I’ve said this before and it is no less true now: I am frightened. To follow my heart is to step into the unknown, but the known is a path to destruction. It is a clear path and a simple one to follow, but it goes straight into oblivion. Those who follow their hearts sometimes arrive in a place of fame and success. History looks at where they are and traces the steps they took to arrive there. Sometimes those steps become absorbed into the Narrative as another acceptable path to take. People will then encourage others to attempt to reproduce that journey in the hopes that similar success will be achieved. But we know better, right? Freedom of the heart comes because we choose our own path regardless of what company it brings.

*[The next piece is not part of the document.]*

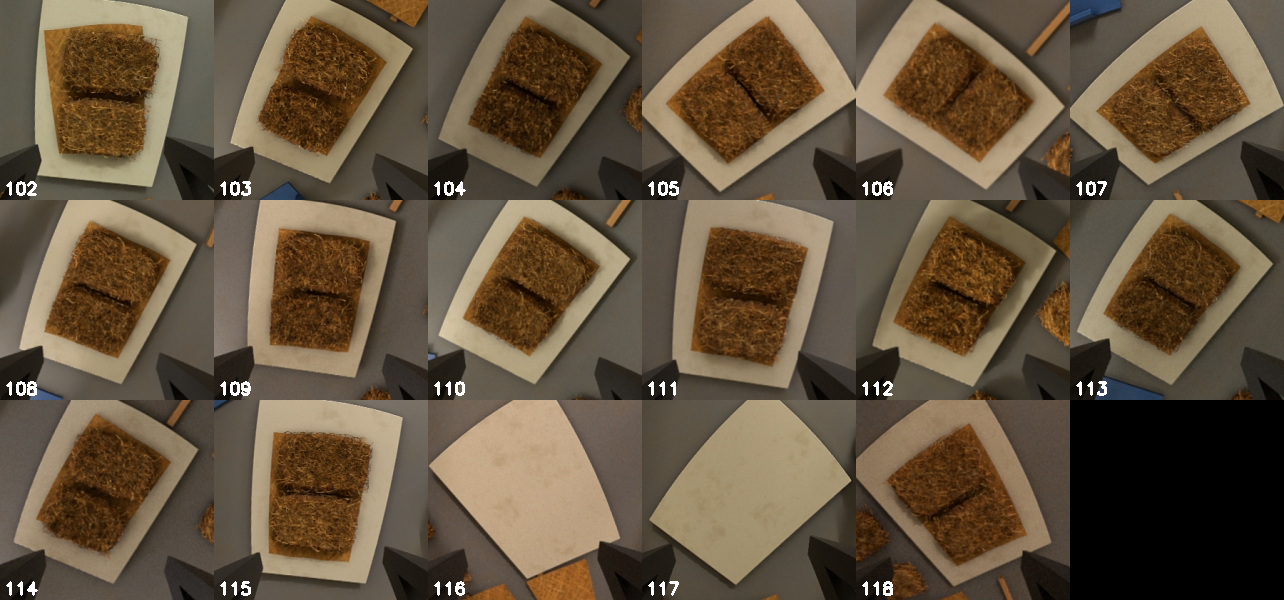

I talk about following my calling and about saving the world and about loneliness. I can’t explain to you why but I know that these three are one and the same. My heart aches for company, but the Narrative tells me I have no company and that other than my One True Love, all other human affection is an illusion created by the forces of evolution over millenia in order to for us to better compete against each other. I see the destruction that the global economy wreaks on the oceans, the forests, and the humans that depend on them for life, but the Narrative tells me that this is inevitable and even acceptable because if it really mattered someone could make a profit from fixing it. Yet somehow, some part of me knows that if I follow my calling I will feel a communion with the world around me and I will have love and that, somehow, love is really all we need.